I had what Oprah calls an “aha” moment this morning during meditation. It concerned the theme of my life. You know how we all seem to have one overarching issue in our lives which keeps recurring until we deal with it? For some it’s addiction, for others it’s maintaining a long term relationship, or dealing with ill health. Well for me it’s being true to myself. And the myself that’s been showing up for a large part of my life has not been authentic. It’s been the 1960’s white middle class female that I was brought up as.
Which would have been fine if it worked for me, but it didn’t. All that good girl stuff about not being a tomboy, speaking quietly (well THAT didn’t work out!), being “a lady” whatever-the-hell-that-is. I realized I’ve spent far too long fitting in, shutting up and shutting down. Being quiet, not owning my feelings, my voice. The recurring theme of my childhood was a parent saying ” you just have to be different don’t you?” Ending up in a very conventional step-family didn’t help. I seemed to be in trouble without even trying, just because I thought differently. And being shamed for it. Sadly, the result was that I tried so hard to fit in when I should have been running the other way. Fast. I always felt that there was something wrong with me. I didn’t measure up and was somehow less worthy than everyone else and full of shame because of it. And then to top it all off I became a librarian, how much more conventional can you get? It’s getting harder and harder to stay in that box of conventionality where I’ve been all my life – the sides are bulging and the lid’s about to explode off.

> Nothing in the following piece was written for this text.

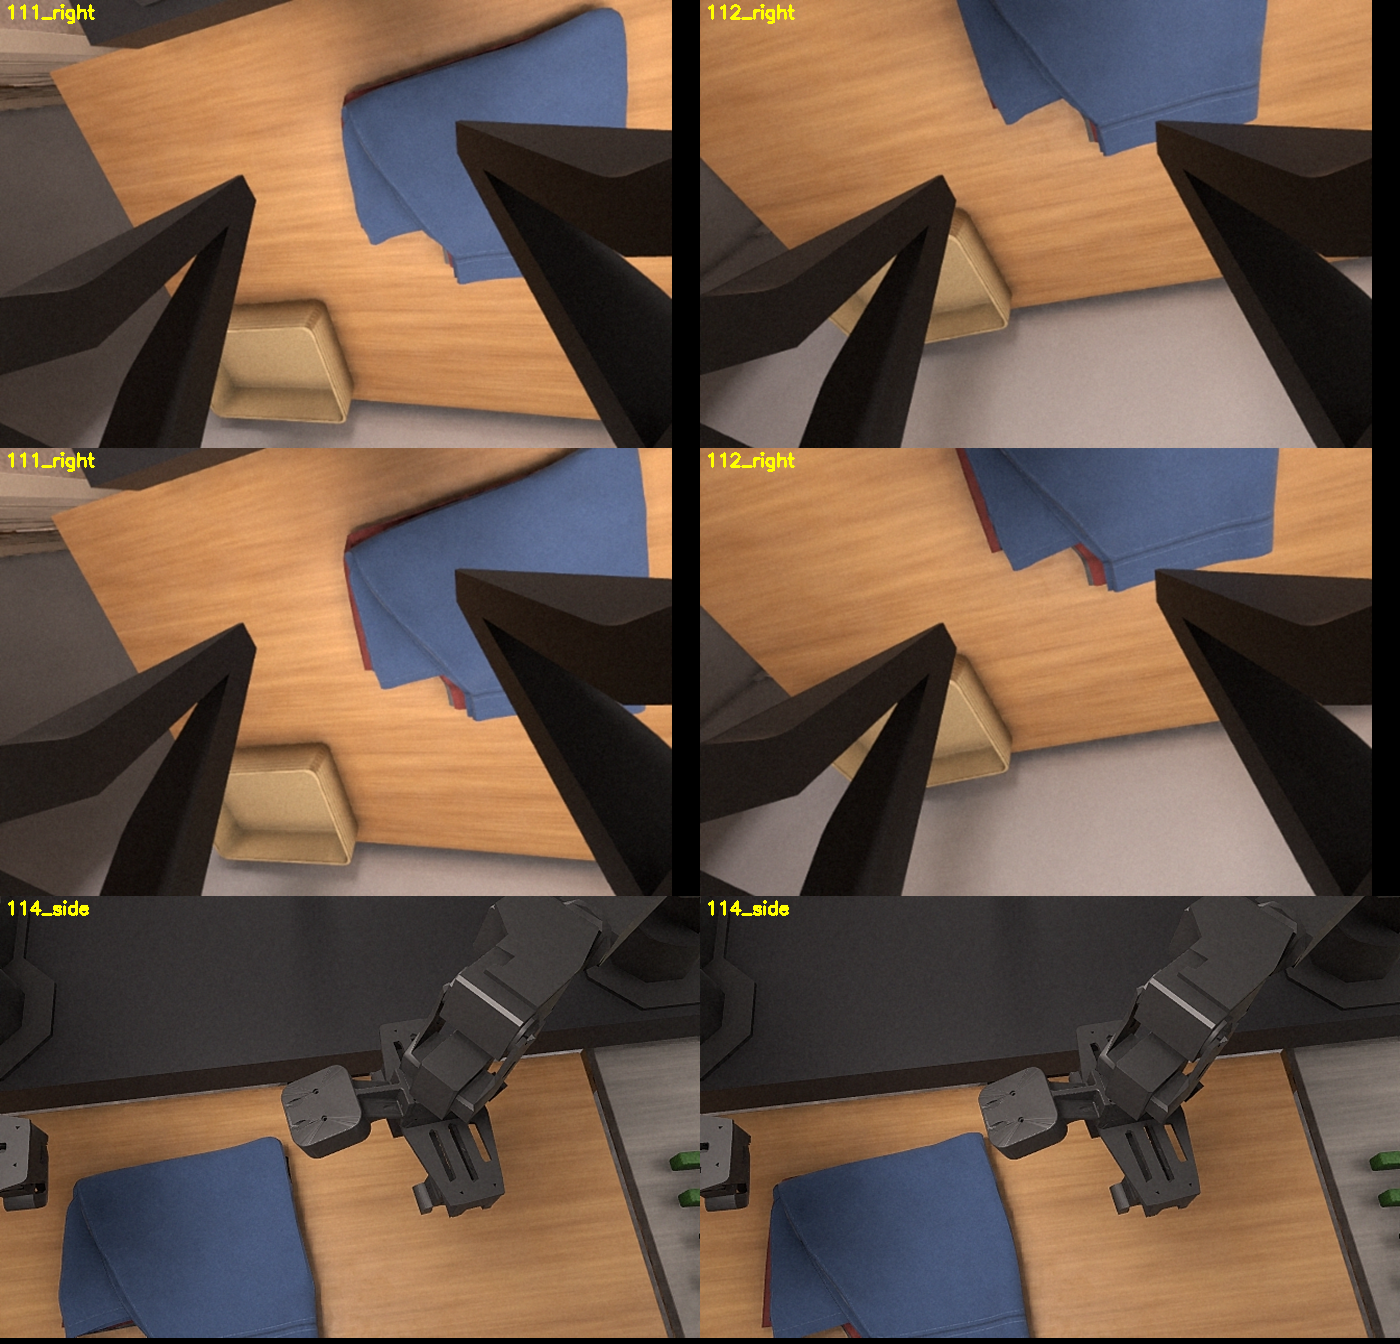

After some fast walking and vigorous housework (always therapeutic!) today I decided game over. End of. Caput. Fini. The hell with fitting in. I’ve finally grown up.
I chose my hashtag heart logo for this site because I wanted to live with heart. All of my best decisions have been the ones where I’ve followed my heart and I’ve been authentic. Now it’s time to put my money where my mouth is and actually do it. Be creative, live life to the full and be the real me, and on the way encourage others to do the same. Life’s too short for anything else.